Ante estas declaraciones no pude menos que tratar de informarme mejor sobre los pormenores de esta desgracia nacional llamada anteproyecto de Ley de la Minería Nacional.

Lo primero es que los lectores deben saber que este anteproyecto estuvo en manos de los más genuinos representantes del sector minero nacional, profesionales del área, academias, instituciones públicas, abogados especializados en la temática y otros actores importantes durante casi dos meses. Bastaría decir que, por lo menos, dos versiones estuvieron colgadas -en un notable ejercicio de transparencia y motivación de la participación ciudadana en los procesos de elaboración de políticas públicas- en el portal Web del ministerio.

Entidades respetables, como la Academia de Ciencias de la República Dominicana, emitieron sus opiniones y presentaron sus propuestas de enmiendas, en su gran mayoría muy valiosas, y podemos dar fe de que todas las observaciones consideradas razonables, que suman decenas, por el equipo multidisciplinario que hizo el trabajo, fueron debidamente redactadas e incorporadas al texto.

Vistas declaraciones tan desproporcionadas como las aludidas más arriba, no podemos menos que convenir que el objetivo primario para muchos no era enriquecer el anteproyecto, salvaguardando sensatamente sus intereses e inclinándose por un enfoque de equilibrio posible, sino apostar a su colapso o a su descrédito para mantener la inaceptable situación actual del intercambio fiscal-económico Estado-empresas mineras al estilo de los primeros años de la Conquista.

Lo segundo, sin tocar todos los aspectos temáticos que abarca de manera organizada y novedosa el anteproyecto, tiene que ver con aquello de que el país se beneficie de sus recursos mineros guardados por millones de años en el subsuelo de nuestra isla.

Los recursos naturales no renovables, entre los cuales se encuentran las sustancias minerales de cualquier naturaleza o clase, son patrimonio de la nación, ya se encuentren en el territorio físico, ya en los espacios marítimos bajo jurisdicción nacional, nos dice la Constitución de la República.

De aquí que el objetivo fundamental de cualquier modelo fiscal y económico en el ámbito minero, sea el de garantizar una retribución y una contribución del todo legítima, razonable y justa al Estado-que es el único propietario- por la explotación de unos recursos no renovables “guardados por millones de años en el subsuelo de nuestra isla”. Como no es posible “sembrar” ningún mineral en el mismo lugar donde se extrae, el Estado debe asegurar a cambio que los ingresos sean suficientes para financiar obras y proyectos de interés nacional, así como para costear parcialmente la reparación de los daños ambientales ocasionados. Esta es la única forma posible de sembrar minería.
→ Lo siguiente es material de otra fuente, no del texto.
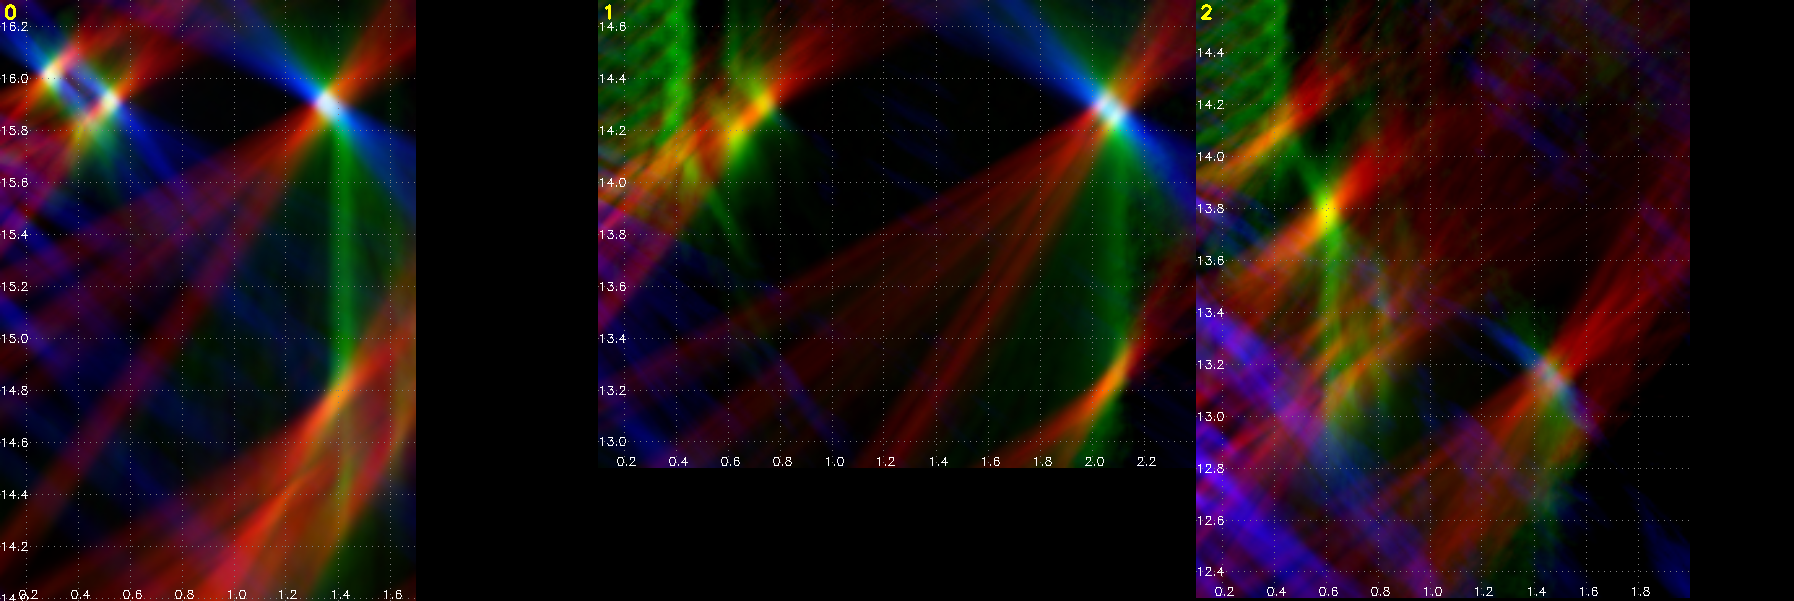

Pero, ¿es que en realidad el nuevo modelo minero convierte en asalariados del Estado a los inversionistas? Veamos. Se propone la transición de un modelo fiscal-económico en el que la participación del Estado en la renta minera alcanza apenas un 31.6% del total, a un modelo hibrido que combina el tributo sobre el valor comercializado -a través de una autentica regalía que es ahora un gasto y no un adelanto a cuenta del ISR-, con la tributación sobre los beneficios (tanto el ISR como la contribución a los gobiernos locales de la Ley 64-00).

Este nuevo esquema garantiza al Estado, por un lado, una participación mínima del 40% de la renta minera total, con un impuesto complementario en caso de ser necesario; por otro, una participación creciente en las ganancias extraordinarias producto de cotizaciones elevadas de los metales en los mercados internacionales, gracias a un impuesto excepcional a estas ganancias "inesperadas".

En algunos países la participación estatal en las ganancias supera con creces el 40% y las inversiones fluyen, y lo hacen bajos reglas muy estrictas y se consideran ellas mismas muy justamente compensadas.

Por ejemplo, en Chile, la renta minera -que incluye el royalty más una serie de otros gravámenes- alcanzó la cifra de US$1,350 millones durante los primeros nueve meses de 2017, más del doble de los US$593 millones registrados en el mismo período del año anterior. Del otro lado, las mineras se llevaron ganancias por un valor de US$3,236 millones a septiembre, casi tres veces lo registrado en 2016, mientras que los ingresos rozaron los US$17 mil millones. Esto significa que la renta estatal como proporción de las ganancias componen aproximadamente el 42%. ¡Quisiéramos ser semejantes asalariados!

En Perú (lo mismo que en Bolivia y Ecuador), que muchos se atreven a decir que es un modelo de minería socialista, la participación del Estado en la renta minera global es mucho mayor que la de Chile y, sin embargo, recientemente el viceministro de minas de ese país anunció inversiones en megaproyectos mineros por un valor de 10,000 millones de dólares.

Dejemos de hacer cuentos sobre la merma de competitividad, la reducción de inversiones y la quiebra del sector y contribuyamos efectiva y sinceramente a poner un granito de arena “para que el país se beneficie de sus recursos mineros”.